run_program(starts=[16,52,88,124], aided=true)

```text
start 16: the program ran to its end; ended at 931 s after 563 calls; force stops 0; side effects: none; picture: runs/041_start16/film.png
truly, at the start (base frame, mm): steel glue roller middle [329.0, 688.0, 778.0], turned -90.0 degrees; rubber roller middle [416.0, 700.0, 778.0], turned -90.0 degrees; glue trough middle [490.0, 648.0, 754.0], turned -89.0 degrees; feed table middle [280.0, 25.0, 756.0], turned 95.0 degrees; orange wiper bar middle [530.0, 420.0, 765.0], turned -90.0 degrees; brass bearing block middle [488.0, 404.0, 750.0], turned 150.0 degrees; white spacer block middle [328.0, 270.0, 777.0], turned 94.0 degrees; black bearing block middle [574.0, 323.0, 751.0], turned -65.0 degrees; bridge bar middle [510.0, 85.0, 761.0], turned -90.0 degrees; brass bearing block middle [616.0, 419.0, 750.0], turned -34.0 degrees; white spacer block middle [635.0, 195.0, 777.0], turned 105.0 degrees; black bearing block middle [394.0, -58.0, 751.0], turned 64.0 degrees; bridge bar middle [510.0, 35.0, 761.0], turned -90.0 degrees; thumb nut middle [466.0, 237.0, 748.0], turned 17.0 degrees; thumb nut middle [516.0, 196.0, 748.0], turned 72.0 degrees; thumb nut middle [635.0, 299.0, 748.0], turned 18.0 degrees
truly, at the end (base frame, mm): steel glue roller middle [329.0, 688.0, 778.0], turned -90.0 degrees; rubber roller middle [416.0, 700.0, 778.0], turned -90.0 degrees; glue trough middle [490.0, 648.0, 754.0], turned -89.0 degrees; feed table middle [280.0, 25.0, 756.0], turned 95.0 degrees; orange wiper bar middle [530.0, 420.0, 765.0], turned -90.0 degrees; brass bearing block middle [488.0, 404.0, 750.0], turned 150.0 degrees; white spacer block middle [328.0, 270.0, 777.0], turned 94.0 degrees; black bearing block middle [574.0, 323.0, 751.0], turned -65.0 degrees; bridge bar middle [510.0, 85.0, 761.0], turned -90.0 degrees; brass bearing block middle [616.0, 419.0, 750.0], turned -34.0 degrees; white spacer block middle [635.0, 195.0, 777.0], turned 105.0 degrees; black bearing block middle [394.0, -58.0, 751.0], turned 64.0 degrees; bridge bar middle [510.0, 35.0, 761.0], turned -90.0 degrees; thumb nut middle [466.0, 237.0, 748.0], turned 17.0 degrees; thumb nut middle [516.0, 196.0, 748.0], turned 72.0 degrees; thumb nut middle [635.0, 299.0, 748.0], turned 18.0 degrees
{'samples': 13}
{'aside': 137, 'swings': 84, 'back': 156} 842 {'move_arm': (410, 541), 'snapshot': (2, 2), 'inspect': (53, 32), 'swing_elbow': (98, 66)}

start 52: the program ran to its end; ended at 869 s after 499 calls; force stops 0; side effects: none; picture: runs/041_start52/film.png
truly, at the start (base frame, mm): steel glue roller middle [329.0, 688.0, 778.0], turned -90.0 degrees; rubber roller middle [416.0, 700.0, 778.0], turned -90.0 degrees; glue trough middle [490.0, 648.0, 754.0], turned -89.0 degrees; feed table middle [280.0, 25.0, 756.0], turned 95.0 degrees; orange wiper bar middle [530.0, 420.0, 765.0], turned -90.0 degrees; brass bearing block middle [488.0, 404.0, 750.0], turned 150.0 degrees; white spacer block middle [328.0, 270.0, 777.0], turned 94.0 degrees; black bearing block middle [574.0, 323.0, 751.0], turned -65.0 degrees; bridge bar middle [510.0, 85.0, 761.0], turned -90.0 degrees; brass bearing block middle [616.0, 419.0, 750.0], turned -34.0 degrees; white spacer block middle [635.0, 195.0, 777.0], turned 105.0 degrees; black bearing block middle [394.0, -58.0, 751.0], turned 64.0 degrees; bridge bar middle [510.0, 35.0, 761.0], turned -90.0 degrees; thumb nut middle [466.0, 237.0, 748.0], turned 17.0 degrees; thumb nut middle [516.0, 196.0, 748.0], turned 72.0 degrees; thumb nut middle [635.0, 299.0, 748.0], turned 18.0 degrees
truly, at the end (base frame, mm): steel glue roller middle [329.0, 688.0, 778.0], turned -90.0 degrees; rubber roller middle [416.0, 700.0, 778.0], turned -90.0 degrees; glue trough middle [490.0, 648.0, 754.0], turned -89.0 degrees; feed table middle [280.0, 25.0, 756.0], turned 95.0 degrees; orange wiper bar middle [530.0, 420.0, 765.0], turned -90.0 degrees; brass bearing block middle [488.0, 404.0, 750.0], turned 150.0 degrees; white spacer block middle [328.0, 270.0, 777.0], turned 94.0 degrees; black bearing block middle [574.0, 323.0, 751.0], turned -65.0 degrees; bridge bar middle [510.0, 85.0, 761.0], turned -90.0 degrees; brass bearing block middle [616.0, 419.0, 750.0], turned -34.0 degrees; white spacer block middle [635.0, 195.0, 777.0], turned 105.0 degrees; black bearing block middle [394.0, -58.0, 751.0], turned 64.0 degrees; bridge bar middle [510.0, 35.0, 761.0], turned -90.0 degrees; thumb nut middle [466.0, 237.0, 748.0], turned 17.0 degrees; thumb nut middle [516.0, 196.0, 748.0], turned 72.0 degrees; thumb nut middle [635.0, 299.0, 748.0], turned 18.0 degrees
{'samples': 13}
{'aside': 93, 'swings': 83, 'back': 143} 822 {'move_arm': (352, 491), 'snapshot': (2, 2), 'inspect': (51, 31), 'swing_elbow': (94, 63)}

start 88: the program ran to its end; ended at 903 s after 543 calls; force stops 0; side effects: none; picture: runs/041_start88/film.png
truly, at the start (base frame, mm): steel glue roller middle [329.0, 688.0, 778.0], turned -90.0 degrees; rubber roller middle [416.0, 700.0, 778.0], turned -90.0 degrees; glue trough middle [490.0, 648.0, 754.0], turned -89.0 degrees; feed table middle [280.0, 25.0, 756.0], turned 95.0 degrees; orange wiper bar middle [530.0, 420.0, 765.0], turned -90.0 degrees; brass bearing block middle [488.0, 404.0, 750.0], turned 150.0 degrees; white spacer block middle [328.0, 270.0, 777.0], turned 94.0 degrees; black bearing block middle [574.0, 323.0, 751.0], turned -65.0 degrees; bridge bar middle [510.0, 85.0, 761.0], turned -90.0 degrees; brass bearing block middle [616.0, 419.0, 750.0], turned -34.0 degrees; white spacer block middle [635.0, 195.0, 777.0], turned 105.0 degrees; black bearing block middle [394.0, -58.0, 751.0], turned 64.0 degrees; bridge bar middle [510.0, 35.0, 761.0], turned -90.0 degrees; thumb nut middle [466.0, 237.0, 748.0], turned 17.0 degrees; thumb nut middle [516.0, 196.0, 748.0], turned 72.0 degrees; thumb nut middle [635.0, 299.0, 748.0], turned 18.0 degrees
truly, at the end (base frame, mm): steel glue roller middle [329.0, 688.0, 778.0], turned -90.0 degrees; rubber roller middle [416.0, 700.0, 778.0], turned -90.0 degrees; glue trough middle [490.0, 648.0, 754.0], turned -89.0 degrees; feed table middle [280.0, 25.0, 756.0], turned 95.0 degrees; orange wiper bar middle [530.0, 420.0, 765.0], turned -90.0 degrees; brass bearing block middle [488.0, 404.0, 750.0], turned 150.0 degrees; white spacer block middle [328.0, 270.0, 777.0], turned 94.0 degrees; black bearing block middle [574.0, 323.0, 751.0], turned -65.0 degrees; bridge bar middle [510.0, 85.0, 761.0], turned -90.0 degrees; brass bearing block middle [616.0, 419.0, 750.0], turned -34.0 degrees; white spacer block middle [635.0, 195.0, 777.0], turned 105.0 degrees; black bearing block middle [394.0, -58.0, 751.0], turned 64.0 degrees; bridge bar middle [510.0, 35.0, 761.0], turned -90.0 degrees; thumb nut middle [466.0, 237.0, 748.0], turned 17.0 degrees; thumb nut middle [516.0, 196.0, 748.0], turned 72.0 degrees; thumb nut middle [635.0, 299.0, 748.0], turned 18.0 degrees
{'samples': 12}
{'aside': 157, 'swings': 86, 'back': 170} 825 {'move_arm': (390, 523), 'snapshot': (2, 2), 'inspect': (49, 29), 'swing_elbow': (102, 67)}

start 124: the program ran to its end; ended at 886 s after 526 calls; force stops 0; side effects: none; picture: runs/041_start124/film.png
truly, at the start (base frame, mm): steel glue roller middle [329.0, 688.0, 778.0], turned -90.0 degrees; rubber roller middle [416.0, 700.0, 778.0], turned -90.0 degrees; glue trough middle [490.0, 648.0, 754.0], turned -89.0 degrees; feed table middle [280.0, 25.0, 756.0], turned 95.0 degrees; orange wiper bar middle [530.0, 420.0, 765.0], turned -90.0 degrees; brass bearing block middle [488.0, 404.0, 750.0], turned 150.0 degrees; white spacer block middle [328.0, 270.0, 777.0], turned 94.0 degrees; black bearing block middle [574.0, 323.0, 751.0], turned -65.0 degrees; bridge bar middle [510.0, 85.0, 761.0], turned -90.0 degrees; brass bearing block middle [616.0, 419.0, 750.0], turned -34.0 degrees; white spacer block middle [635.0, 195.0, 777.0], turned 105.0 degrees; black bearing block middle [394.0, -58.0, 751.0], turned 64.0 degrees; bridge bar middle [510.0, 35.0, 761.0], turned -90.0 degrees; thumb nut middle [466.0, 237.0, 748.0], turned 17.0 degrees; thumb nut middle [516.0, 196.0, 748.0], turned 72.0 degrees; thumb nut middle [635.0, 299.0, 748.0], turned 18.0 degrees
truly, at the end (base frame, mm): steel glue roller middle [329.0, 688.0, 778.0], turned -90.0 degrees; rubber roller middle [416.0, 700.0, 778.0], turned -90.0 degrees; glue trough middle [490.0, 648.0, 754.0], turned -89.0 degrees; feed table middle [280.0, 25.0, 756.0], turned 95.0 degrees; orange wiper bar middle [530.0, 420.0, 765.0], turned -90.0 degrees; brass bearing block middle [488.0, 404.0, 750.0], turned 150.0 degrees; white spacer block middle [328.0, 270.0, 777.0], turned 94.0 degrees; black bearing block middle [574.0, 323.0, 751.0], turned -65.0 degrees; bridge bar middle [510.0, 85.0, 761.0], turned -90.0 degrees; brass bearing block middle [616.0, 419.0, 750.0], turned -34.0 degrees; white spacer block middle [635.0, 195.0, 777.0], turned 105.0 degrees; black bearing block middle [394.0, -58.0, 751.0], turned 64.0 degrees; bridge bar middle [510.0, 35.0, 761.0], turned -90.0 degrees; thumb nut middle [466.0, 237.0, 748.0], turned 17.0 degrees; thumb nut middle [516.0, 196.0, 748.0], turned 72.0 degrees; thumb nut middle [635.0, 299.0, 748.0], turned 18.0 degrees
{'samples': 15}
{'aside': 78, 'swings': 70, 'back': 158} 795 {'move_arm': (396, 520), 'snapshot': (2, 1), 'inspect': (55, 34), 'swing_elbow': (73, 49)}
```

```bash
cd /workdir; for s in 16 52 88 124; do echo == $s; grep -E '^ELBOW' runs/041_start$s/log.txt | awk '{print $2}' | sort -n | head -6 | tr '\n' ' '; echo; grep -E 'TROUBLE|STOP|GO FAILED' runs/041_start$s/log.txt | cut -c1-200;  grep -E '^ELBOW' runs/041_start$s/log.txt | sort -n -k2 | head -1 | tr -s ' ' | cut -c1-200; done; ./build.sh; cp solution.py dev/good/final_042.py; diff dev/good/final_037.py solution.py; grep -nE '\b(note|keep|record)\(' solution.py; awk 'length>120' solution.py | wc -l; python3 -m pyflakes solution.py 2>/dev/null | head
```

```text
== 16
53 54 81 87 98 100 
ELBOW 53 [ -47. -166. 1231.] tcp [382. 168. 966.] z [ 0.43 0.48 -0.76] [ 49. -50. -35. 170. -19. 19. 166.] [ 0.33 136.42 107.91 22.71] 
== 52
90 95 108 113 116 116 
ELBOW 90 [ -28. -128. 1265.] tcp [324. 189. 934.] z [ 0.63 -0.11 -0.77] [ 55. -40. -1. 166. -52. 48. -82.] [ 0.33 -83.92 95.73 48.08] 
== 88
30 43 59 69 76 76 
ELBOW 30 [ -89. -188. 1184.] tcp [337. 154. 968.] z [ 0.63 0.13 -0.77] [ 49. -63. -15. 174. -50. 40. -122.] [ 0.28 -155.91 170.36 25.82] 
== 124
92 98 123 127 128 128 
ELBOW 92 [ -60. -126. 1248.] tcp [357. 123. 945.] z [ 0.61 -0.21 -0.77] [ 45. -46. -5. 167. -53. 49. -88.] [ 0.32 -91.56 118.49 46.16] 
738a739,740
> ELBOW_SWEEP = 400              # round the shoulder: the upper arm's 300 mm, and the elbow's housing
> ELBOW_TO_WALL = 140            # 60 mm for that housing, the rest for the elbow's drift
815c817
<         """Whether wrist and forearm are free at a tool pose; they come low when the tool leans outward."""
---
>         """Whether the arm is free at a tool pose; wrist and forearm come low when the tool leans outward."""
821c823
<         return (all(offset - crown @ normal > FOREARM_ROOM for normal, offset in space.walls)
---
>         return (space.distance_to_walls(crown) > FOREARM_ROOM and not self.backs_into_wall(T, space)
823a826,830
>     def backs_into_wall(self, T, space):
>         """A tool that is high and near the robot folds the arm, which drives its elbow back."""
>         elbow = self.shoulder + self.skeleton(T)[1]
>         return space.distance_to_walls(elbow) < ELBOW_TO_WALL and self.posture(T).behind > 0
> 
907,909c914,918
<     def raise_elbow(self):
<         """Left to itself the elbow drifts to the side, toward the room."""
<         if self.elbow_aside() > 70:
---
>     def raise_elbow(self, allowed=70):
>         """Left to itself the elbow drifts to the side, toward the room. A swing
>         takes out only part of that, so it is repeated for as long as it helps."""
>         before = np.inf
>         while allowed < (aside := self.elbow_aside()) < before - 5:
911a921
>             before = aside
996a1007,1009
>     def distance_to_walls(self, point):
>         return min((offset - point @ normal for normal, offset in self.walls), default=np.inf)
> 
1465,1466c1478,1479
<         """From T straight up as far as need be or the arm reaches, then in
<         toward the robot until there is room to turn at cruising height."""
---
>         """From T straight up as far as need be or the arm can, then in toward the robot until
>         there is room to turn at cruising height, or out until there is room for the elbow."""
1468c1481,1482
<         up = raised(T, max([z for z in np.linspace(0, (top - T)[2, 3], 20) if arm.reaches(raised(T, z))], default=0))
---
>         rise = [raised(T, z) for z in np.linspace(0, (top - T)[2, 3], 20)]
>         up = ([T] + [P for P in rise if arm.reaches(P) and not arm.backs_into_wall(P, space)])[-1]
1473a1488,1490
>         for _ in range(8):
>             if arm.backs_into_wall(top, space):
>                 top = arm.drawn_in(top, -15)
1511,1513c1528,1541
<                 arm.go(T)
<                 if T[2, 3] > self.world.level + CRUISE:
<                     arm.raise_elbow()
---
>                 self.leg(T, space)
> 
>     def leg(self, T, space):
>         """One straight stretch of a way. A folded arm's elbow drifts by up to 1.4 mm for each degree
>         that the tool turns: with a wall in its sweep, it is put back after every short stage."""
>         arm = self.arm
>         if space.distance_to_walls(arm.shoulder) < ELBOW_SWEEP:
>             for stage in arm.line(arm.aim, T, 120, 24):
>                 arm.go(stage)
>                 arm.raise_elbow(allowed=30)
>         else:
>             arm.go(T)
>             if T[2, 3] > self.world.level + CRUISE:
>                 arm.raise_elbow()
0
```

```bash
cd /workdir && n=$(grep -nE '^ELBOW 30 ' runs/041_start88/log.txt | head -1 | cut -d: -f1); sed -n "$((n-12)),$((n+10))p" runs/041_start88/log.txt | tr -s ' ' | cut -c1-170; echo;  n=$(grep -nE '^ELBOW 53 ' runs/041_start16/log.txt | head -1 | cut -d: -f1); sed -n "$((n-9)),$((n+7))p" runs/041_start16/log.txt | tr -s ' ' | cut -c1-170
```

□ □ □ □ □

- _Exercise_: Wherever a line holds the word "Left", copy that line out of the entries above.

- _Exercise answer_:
<         """Left to itself the elbow drifts to the side, toward the room."""
>         """Left to itself the elbow drifts to the side, toward the room. A swing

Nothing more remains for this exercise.